November 20, 2009 6:45 PM

Santa's Helpers Try To Save Letter Service

By
CBSNews
(AP)  Santa's "elves" at the North Pole have been given their walking papers - but they're not going quietly.

The volunteer "elves" are trying to counter a decision by the U.S. Postal Service to begun in 1954 in the small Alaskan town of North Pole, where they open and respond to thousands of letters addressed to "Santa Claus, North Pole" each year.

"The city was founded on the Christmas theme," Gabby Gaborik, chief elf among several dozen volunteers, said Thursday. "This is our identity. This is North Pole, Alaska."
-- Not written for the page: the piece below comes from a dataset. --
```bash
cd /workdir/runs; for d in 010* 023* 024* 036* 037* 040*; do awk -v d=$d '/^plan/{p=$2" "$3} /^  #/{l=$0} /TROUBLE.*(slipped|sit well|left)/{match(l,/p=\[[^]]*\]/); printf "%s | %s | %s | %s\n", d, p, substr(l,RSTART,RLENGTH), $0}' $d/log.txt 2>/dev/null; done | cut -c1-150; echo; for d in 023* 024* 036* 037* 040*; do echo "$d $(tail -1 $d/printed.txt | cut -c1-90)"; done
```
Gaborik said he met with Postal Service officials this week to come up with an alternative. He's now working with local government officials to get "101 Santa Claus Lane" as an address for his group, Santa's Mailbag. That way children will have a specific destination for their letters, allowing volunteers to run their own program and bypass stringent new rules implemented by the Postal Service after security issues arose in a similar program in Maryland last year.

Gaborik believes his town's name gives the local effort more cachet than other destinations.

People in North Pole are incensed by the changes. The letter program is a revered holiday tradition in North Pole, where light posts are curved and striped like candy canes and streets have names like Kris Kringle Drive. Volunteers in the letter program even sign the response letters as Santa's elves and helpers.

The North Pole program was stymied by a tighter process put in place nationwide by the Postal Service after a postal worker in Maryland recognized a volunteer with the agency's Operation Santa program as a registered sex offender. The worker intervened before the individual could answer a child's letter, but the agency viewed the scare as a reason to tighten security.

The Postal Service had already restricted its policies in such programs in 2006, including requiring volunteers to show identification. But the Maryland episode prompted more changes, such as barring volunteers from having access to children's last names and addresses. The Postal Service instead redacts that information from each letter and replaces the addresses with codes that match computerized addresses known only to the post office.

It's up to local managers to determine whether to go through the time-consuming effort, but the new restrictions must be applied if letter programs are continued. The restrictions don't affect privately run letter efforts.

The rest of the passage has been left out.